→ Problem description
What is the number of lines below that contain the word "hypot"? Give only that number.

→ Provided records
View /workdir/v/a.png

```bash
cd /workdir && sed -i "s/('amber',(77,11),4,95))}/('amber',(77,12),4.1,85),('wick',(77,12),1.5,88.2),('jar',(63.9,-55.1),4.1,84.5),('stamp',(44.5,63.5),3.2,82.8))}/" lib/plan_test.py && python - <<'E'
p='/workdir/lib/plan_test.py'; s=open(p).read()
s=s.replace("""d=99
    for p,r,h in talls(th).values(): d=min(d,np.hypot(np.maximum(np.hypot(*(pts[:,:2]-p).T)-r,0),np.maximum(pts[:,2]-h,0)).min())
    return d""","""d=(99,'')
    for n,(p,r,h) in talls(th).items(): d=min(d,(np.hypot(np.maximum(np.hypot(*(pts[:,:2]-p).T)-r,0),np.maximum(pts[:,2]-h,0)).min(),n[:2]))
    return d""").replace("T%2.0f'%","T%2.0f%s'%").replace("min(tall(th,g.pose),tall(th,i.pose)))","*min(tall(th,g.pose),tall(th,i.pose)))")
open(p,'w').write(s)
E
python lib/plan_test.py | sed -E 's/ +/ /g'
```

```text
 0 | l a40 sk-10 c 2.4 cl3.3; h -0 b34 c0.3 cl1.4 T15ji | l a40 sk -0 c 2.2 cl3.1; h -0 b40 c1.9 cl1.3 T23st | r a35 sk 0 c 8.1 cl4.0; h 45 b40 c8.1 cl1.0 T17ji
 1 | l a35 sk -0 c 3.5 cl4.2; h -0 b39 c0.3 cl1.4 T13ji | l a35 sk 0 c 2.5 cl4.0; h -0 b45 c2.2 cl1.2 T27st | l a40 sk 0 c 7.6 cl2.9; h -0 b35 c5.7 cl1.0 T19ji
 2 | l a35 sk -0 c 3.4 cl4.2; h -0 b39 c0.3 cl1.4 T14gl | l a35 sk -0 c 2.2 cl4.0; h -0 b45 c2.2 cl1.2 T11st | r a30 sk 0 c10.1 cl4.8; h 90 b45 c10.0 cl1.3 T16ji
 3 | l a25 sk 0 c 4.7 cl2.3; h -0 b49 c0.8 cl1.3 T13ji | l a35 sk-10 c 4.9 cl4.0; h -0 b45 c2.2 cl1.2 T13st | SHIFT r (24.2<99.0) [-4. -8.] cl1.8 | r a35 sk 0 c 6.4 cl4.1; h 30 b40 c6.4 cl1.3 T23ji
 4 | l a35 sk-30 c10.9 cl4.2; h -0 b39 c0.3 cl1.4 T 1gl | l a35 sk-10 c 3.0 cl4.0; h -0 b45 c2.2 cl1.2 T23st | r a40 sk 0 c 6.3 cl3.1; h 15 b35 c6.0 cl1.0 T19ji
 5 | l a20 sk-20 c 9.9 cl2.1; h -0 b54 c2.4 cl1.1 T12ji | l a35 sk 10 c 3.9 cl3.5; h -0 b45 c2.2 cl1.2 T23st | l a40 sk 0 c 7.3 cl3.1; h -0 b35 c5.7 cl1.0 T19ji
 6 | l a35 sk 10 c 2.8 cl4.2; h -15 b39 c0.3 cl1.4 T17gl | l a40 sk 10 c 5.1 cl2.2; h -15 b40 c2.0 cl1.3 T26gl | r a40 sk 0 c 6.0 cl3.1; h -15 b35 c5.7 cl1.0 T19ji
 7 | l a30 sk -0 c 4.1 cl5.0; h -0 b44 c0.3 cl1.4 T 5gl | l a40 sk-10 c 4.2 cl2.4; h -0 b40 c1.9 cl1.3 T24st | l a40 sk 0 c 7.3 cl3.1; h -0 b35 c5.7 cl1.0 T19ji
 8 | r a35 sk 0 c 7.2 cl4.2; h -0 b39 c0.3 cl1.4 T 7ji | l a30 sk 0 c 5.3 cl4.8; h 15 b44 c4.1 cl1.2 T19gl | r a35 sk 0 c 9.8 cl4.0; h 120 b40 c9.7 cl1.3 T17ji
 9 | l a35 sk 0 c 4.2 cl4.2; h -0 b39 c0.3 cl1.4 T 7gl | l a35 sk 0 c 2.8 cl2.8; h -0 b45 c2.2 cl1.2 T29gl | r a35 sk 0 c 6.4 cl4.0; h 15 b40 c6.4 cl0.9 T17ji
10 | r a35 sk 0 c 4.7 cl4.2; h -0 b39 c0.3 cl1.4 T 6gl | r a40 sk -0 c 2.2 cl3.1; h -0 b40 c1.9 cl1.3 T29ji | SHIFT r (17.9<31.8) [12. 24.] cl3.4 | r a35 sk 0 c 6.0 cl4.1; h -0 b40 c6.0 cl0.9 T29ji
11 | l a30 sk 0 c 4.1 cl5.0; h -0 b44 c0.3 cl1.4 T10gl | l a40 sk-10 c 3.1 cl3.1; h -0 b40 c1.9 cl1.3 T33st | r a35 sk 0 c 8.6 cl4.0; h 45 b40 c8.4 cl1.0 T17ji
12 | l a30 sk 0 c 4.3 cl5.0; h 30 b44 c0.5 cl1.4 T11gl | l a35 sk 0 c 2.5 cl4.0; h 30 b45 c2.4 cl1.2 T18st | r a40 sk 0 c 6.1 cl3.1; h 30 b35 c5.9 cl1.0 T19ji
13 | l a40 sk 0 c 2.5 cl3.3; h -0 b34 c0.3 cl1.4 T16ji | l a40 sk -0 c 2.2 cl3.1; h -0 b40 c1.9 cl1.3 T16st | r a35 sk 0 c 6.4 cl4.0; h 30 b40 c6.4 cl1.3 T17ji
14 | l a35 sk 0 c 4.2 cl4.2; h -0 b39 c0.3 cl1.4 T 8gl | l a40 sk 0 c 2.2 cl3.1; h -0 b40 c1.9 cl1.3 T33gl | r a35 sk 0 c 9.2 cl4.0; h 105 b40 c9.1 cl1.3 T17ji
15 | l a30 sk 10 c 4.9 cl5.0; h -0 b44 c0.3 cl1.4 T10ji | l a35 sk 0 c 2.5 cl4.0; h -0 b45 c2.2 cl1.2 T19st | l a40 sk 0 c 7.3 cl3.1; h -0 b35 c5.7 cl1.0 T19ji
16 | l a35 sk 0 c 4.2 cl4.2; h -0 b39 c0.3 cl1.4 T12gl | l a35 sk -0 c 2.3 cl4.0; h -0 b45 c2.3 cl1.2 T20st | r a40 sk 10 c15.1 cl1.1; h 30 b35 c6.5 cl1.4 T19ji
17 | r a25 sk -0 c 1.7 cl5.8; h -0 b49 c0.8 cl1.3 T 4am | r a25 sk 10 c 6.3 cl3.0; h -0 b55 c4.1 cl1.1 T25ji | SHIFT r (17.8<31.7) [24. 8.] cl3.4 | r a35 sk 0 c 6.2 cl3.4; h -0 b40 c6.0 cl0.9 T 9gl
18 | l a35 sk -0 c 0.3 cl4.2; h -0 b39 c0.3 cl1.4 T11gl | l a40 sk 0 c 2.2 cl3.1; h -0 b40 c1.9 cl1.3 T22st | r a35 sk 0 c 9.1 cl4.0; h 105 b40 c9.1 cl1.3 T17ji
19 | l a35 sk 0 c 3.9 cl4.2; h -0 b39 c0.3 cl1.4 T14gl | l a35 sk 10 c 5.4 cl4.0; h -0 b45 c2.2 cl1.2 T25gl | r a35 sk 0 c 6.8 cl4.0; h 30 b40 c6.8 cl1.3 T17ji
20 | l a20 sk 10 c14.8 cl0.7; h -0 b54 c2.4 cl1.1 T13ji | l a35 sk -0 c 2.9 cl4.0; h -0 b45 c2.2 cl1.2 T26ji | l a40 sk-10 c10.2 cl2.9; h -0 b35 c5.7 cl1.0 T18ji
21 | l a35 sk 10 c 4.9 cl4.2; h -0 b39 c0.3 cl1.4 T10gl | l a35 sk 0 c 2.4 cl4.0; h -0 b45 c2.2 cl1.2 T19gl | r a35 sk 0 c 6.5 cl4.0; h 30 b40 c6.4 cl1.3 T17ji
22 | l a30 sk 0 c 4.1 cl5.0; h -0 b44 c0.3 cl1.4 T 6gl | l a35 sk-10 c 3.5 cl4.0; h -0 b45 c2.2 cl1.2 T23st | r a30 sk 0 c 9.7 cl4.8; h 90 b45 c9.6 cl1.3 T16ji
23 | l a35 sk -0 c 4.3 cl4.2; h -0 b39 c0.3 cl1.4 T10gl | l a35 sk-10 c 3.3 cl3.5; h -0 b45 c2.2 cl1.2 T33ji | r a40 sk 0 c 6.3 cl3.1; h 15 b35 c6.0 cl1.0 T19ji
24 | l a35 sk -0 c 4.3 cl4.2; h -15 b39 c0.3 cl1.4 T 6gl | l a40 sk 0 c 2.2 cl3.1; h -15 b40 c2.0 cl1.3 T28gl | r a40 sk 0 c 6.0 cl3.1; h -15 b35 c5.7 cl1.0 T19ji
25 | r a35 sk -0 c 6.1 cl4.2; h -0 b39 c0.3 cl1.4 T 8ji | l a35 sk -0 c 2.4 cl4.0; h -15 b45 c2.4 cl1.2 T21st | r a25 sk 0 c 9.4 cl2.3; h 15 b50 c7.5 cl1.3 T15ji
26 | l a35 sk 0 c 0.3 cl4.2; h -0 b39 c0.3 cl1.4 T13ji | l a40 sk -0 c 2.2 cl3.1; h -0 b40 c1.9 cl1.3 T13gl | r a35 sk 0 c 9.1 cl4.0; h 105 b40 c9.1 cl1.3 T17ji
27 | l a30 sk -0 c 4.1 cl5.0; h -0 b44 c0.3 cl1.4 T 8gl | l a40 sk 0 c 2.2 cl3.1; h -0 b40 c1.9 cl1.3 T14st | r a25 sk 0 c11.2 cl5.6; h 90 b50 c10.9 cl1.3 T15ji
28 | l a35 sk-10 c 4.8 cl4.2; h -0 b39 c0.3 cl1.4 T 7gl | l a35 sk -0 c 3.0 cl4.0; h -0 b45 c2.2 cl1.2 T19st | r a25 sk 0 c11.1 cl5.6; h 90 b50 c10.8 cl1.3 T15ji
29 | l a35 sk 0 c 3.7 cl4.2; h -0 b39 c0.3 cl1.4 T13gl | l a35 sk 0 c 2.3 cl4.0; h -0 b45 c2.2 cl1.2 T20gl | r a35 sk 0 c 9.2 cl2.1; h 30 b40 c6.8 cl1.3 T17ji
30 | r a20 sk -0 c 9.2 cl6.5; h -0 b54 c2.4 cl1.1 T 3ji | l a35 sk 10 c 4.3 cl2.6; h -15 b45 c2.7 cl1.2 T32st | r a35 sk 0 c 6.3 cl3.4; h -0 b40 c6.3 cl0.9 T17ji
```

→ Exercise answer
2